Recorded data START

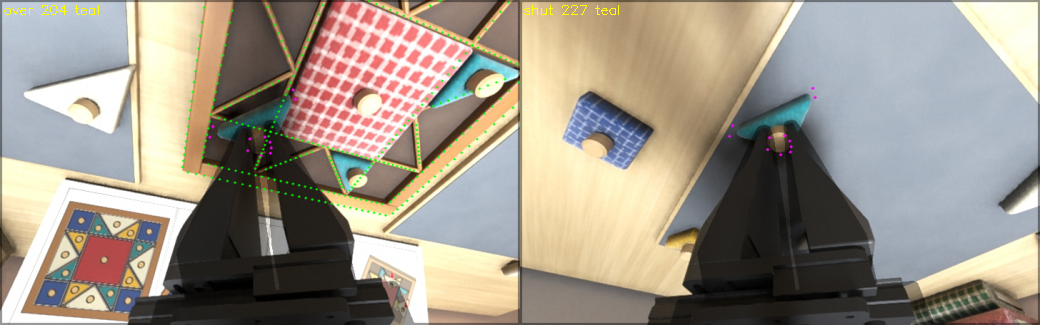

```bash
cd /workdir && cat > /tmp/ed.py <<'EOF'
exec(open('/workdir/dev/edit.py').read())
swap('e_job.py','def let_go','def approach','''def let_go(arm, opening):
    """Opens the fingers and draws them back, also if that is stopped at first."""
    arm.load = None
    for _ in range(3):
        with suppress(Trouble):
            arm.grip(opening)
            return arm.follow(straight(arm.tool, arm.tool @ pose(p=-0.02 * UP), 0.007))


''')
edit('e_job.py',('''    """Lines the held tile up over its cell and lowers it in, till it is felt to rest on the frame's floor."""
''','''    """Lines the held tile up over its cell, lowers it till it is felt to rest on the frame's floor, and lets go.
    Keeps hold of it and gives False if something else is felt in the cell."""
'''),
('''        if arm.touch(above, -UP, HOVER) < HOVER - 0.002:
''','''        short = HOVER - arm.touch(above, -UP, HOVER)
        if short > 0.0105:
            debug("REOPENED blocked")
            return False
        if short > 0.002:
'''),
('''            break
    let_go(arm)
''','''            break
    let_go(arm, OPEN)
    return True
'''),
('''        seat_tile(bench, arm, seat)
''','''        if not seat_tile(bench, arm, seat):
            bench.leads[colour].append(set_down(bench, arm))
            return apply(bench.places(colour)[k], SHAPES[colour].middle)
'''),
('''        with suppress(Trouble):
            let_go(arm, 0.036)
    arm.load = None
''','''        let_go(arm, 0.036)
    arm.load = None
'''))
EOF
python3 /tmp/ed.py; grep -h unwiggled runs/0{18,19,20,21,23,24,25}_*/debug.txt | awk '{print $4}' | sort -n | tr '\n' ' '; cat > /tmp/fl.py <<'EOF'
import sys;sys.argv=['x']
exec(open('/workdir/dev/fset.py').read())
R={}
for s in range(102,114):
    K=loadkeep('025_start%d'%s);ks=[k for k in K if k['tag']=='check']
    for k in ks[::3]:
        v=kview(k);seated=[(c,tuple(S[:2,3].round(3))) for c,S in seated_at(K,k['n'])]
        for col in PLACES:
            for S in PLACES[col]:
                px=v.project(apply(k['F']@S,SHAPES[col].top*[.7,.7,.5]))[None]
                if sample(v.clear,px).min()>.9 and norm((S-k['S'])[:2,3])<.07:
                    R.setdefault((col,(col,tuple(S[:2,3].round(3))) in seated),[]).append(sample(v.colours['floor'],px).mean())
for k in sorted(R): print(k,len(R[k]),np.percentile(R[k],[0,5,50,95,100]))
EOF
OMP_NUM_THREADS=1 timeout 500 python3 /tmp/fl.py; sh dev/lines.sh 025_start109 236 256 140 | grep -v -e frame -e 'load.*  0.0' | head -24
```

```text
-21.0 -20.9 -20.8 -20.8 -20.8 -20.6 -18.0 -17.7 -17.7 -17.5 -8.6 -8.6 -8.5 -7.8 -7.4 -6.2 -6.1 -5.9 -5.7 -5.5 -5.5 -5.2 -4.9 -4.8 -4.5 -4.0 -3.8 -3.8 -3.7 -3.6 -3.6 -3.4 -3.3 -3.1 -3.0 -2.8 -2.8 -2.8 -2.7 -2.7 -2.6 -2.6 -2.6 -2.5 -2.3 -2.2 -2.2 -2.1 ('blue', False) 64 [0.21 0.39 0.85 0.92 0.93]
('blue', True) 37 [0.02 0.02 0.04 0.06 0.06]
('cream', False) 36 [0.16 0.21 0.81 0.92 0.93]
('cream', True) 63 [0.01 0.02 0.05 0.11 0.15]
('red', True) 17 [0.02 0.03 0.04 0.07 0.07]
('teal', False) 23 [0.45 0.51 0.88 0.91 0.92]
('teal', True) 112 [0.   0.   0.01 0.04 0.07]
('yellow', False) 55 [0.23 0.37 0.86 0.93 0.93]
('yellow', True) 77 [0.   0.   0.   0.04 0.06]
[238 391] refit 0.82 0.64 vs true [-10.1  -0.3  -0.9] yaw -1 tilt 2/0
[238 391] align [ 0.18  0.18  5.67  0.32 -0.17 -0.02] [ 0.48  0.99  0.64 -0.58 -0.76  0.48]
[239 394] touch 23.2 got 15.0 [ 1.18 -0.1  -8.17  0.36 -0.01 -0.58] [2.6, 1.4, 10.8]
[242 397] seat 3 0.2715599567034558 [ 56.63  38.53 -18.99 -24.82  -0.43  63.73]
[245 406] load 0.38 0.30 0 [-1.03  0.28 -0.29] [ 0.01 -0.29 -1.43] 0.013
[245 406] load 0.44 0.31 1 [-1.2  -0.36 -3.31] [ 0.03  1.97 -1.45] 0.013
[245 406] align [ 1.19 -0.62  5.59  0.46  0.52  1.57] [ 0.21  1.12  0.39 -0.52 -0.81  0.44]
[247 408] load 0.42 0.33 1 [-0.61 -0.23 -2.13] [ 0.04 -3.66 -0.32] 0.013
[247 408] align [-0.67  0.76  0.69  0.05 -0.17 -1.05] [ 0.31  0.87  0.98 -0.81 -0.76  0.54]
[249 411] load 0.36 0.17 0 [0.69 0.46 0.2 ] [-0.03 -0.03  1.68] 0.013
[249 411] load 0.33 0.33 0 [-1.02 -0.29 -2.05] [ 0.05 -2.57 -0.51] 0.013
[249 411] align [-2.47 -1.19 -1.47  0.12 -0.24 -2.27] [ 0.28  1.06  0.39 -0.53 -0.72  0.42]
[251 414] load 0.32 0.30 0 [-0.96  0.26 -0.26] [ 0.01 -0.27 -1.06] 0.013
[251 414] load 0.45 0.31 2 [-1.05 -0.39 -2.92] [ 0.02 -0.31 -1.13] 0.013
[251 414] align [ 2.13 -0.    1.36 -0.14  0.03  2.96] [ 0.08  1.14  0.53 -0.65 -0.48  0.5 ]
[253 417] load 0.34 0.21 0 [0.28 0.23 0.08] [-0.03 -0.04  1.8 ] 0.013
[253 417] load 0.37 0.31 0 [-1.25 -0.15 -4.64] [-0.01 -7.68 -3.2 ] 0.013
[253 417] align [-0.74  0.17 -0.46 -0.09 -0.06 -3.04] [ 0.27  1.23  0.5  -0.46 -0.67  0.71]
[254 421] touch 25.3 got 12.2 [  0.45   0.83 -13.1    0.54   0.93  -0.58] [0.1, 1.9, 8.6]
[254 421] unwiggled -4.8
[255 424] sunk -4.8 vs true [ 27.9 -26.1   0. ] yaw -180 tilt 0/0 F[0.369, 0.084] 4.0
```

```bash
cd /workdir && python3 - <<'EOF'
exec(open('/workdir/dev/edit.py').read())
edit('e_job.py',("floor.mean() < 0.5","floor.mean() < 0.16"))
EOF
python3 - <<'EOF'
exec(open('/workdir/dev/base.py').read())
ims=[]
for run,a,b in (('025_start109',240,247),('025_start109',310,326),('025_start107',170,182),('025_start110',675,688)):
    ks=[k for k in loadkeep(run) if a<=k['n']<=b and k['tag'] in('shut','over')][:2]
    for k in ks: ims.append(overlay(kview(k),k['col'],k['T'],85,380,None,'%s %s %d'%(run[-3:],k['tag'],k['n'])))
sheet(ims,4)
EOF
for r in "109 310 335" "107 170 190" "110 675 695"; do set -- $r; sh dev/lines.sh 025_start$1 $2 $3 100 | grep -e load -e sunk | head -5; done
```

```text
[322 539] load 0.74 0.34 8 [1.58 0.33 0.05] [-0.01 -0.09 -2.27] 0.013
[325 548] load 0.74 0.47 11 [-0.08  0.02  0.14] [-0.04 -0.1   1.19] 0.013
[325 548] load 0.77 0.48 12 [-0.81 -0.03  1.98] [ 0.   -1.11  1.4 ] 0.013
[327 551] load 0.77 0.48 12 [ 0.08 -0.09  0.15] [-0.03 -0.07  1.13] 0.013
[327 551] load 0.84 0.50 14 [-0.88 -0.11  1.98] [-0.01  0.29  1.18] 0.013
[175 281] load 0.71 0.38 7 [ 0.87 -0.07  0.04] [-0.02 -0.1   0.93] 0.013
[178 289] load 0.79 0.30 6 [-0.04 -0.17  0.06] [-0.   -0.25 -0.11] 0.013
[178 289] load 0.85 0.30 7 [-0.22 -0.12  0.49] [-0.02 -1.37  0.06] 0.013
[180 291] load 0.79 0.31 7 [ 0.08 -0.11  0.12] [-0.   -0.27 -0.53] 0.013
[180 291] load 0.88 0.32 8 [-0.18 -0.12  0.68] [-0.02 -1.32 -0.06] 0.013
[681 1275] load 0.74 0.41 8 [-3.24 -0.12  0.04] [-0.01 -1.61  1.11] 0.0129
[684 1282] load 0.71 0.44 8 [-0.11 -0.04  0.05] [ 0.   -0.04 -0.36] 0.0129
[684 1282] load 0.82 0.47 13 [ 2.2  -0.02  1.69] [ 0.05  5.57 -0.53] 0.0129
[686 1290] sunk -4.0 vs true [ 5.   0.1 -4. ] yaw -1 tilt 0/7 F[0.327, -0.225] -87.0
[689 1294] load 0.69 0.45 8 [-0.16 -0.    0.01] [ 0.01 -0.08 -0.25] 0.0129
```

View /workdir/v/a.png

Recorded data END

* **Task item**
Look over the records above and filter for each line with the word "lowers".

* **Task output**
edit('e_job.py',('''    """Lines the held tile up over its cell and lowers it in, till it is felt to rest on the frame's floor."""
''','''    """Lines the held tile up over its cell, lowers it till it is felt to rest on the frame's floor, and lets go.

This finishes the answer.